Too much history, not enough fiction. It felt like the author was loathe to take away from the historic accomplishments of actual women reporters and photojournalists - which is understandable - but that meant that the narrative kept ducking aside to assure us that Lee Miller did such-and-such or here's the latest gossip about Margaret Bourke-White. The chapters began with quotes from real war reporters and photojournalists, which again detracted from the actual novel - because rather than hear any insights from the characters themselves, we were hearing them from their real-life models. It made it difficult to get attached to the characters, except perhaps for Fletcher who seemed to be the only one permitted to have a real inner life; I was most attached to the book when Jane, the narrator, displayed an actual personality, but the use of the first-person (from Jane) meant that it was difficult to really get a grasp on Liv. Additionally, the ending/epilogue was frustrating:
SpoilerWe learn that Jane and Fletcher married - despite the fact that when the main narrative ended Fletcher was in love with Liv and Jane seemed to have no hope that he might ever love her - that they adopted the child of a woman they saw giving birth in the Netherlands (really? They felt the need to go back and adopt that particular child? Why?), that Liv's brother survived the war (but Jane and Fletcher didn't bother to meet him for the next fifty years), that Liv's husband never remarried, etc.

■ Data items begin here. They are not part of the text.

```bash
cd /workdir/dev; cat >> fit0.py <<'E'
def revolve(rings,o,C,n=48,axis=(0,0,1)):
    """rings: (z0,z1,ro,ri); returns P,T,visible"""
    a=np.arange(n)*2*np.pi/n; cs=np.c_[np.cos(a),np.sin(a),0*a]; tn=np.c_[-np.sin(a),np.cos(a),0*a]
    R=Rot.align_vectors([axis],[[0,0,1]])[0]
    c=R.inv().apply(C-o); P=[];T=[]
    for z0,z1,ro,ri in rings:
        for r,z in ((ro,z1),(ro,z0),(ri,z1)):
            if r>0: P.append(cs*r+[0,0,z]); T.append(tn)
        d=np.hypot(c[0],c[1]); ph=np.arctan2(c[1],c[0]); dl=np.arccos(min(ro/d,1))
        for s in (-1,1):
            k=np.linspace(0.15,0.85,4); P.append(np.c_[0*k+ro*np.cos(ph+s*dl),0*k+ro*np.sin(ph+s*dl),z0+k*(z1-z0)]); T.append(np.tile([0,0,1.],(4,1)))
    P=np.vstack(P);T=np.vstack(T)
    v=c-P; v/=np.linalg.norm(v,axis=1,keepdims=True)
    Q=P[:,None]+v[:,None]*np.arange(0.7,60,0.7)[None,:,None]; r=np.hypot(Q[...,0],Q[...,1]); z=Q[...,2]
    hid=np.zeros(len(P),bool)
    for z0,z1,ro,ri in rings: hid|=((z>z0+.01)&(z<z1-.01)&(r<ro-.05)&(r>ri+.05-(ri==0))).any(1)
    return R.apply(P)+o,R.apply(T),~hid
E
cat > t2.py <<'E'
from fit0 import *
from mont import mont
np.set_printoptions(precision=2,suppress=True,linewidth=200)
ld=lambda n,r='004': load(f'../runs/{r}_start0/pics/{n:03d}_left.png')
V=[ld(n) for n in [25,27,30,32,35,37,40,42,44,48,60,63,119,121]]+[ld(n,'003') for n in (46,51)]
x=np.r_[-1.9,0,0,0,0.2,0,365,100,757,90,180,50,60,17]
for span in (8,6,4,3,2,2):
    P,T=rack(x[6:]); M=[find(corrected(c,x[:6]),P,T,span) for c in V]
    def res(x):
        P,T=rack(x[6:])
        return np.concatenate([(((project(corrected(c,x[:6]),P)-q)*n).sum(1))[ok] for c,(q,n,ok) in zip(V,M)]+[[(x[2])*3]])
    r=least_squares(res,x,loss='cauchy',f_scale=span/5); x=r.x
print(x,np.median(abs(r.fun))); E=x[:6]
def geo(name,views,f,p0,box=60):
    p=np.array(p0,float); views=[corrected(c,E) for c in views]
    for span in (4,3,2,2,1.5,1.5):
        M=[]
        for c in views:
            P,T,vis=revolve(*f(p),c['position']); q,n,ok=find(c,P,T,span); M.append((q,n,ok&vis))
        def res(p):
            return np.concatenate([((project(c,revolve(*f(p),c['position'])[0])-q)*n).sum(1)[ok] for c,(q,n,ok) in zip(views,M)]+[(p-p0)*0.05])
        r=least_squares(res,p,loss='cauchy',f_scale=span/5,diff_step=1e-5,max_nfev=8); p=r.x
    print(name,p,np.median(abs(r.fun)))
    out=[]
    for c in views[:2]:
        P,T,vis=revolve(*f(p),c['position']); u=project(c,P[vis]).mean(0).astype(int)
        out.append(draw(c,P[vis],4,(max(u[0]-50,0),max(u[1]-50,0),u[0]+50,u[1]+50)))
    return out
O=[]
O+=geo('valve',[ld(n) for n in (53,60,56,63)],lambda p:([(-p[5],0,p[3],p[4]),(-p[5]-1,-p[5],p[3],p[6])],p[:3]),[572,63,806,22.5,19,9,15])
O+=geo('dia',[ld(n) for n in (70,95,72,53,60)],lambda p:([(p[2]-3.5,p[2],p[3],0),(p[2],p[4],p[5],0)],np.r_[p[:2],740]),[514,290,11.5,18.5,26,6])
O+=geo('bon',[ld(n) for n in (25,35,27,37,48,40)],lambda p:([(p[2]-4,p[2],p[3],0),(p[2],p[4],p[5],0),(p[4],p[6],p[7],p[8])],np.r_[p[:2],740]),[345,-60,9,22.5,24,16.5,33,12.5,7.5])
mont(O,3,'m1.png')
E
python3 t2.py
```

It was just a whole host of endings, most of which had never even been hinted at in the actual book - so for example Fletcher never once seemed to reciprocate Jane's feelings, Jane and Fletcher didn't seem to display any major connection to the pregnant mom (although Liv did so I guess that's why?), we didn't really find any hope for Liv's brother being alive, etc. I'd question why the epilogue was there, except that the main part of the narrative ended without any real resolution, so I guess she just threw every resolution imaginable in the epilogue.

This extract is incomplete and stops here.